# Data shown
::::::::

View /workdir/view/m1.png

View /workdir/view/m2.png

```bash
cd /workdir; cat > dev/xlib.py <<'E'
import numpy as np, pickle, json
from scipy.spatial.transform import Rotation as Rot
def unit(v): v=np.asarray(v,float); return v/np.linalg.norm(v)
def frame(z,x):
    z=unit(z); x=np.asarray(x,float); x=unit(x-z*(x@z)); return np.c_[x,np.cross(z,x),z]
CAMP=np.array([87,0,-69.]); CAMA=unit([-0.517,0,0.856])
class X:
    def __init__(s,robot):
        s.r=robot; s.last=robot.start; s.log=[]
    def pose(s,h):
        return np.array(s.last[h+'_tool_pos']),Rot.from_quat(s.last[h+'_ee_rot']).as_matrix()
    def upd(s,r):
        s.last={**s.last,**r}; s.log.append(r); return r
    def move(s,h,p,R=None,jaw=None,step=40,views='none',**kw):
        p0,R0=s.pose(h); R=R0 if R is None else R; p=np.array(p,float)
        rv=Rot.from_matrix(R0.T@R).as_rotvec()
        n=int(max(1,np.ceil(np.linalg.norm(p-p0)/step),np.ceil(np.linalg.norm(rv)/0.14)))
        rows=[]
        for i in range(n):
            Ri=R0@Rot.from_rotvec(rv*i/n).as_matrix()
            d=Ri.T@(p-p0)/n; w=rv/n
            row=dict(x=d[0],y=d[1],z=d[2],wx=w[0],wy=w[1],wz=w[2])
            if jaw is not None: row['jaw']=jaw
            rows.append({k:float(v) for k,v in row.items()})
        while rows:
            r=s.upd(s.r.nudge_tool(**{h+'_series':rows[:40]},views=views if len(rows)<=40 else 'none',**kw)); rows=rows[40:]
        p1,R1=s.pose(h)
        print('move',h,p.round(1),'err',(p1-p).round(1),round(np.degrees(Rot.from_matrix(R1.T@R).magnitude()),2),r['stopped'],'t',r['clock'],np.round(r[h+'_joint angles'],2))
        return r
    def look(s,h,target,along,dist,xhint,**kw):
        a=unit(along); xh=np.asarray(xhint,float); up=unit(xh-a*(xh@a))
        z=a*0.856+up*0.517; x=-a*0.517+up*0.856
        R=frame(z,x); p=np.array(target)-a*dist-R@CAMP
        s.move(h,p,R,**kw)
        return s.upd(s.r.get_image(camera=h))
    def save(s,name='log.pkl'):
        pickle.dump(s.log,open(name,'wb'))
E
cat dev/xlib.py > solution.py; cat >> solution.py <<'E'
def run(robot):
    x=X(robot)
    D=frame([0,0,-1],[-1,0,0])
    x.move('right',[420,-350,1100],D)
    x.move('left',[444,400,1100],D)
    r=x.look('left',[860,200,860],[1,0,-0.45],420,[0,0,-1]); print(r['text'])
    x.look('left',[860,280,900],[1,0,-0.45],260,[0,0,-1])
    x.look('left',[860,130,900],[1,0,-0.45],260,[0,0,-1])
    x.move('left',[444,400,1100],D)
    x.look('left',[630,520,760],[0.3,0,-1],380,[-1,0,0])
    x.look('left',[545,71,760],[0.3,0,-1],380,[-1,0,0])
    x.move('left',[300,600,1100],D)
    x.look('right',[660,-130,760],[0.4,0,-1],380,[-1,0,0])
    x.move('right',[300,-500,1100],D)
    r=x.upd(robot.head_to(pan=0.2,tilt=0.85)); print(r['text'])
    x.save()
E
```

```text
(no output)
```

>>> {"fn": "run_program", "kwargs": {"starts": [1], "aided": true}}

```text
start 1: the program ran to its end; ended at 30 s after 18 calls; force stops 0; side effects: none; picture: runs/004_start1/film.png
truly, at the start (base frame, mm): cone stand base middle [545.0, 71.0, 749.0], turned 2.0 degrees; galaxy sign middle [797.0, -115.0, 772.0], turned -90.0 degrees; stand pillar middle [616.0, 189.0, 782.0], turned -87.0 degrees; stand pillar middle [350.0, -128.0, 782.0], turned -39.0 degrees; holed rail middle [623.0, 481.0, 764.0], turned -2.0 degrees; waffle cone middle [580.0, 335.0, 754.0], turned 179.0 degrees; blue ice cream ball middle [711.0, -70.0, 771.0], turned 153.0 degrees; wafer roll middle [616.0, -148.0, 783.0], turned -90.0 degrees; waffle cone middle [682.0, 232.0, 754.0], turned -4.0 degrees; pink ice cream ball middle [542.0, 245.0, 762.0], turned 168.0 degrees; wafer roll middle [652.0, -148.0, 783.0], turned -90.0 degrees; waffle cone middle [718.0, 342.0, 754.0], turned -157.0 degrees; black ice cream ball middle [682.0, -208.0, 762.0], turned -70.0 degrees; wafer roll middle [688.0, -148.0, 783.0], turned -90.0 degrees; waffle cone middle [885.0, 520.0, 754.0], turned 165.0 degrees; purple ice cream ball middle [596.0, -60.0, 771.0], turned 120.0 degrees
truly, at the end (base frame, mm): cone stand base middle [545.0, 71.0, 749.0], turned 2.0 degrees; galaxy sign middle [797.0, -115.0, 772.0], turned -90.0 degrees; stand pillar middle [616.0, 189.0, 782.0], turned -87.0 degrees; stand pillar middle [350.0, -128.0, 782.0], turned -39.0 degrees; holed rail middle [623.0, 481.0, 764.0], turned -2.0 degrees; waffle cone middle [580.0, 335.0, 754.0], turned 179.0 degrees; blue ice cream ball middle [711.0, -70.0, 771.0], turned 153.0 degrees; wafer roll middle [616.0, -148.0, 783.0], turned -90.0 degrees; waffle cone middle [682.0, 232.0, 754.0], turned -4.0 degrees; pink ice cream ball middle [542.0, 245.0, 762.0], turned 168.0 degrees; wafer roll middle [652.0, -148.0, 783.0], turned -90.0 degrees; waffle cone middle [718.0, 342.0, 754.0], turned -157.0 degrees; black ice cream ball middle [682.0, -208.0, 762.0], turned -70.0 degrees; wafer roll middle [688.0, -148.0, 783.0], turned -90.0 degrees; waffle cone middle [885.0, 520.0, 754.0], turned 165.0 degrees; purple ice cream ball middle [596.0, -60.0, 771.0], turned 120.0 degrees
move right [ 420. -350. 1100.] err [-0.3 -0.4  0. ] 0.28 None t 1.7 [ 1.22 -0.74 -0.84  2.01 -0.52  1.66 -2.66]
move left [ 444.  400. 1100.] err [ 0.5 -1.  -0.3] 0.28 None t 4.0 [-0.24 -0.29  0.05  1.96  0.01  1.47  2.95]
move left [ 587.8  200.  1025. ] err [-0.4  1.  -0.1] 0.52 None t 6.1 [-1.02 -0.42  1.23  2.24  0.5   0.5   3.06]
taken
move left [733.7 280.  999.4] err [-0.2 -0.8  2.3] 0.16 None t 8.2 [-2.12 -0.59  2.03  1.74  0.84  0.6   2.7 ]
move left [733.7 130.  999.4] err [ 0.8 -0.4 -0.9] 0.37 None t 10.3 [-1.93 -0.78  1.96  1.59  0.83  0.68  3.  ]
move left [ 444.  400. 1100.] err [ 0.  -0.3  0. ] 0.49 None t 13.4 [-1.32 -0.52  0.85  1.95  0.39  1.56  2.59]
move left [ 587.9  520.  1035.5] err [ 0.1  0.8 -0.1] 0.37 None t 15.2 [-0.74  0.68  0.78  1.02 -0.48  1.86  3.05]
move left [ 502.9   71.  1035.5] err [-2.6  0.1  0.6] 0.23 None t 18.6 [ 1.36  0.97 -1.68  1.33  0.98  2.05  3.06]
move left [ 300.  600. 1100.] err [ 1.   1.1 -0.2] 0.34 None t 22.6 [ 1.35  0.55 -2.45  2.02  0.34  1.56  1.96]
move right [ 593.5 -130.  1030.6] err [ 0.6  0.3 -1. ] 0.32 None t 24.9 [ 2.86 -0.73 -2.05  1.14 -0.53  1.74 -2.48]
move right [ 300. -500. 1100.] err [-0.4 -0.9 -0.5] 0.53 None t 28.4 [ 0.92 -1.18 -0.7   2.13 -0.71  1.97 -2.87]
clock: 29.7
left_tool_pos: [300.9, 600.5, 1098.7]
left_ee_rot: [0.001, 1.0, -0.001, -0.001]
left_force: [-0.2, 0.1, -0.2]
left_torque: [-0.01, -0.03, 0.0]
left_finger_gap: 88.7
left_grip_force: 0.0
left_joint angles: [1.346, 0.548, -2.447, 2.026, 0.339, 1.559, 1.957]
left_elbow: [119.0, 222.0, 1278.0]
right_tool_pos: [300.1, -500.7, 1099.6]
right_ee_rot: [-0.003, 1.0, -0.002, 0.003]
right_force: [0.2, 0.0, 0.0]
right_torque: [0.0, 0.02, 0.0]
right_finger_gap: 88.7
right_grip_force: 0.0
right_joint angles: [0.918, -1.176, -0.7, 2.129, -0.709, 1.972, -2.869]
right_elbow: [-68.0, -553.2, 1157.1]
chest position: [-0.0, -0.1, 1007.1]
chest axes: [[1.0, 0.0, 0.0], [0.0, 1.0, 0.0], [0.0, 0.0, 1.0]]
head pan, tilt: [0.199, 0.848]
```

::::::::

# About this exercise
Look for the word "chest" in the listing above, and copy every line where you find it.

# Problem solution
chest position: [-0.0, -0.1, 1007.1]
chest axes: [[1.0, 0.0, 0.0], [0.0, 1.0, 0.0], [0.0, 0.0, 1.0]]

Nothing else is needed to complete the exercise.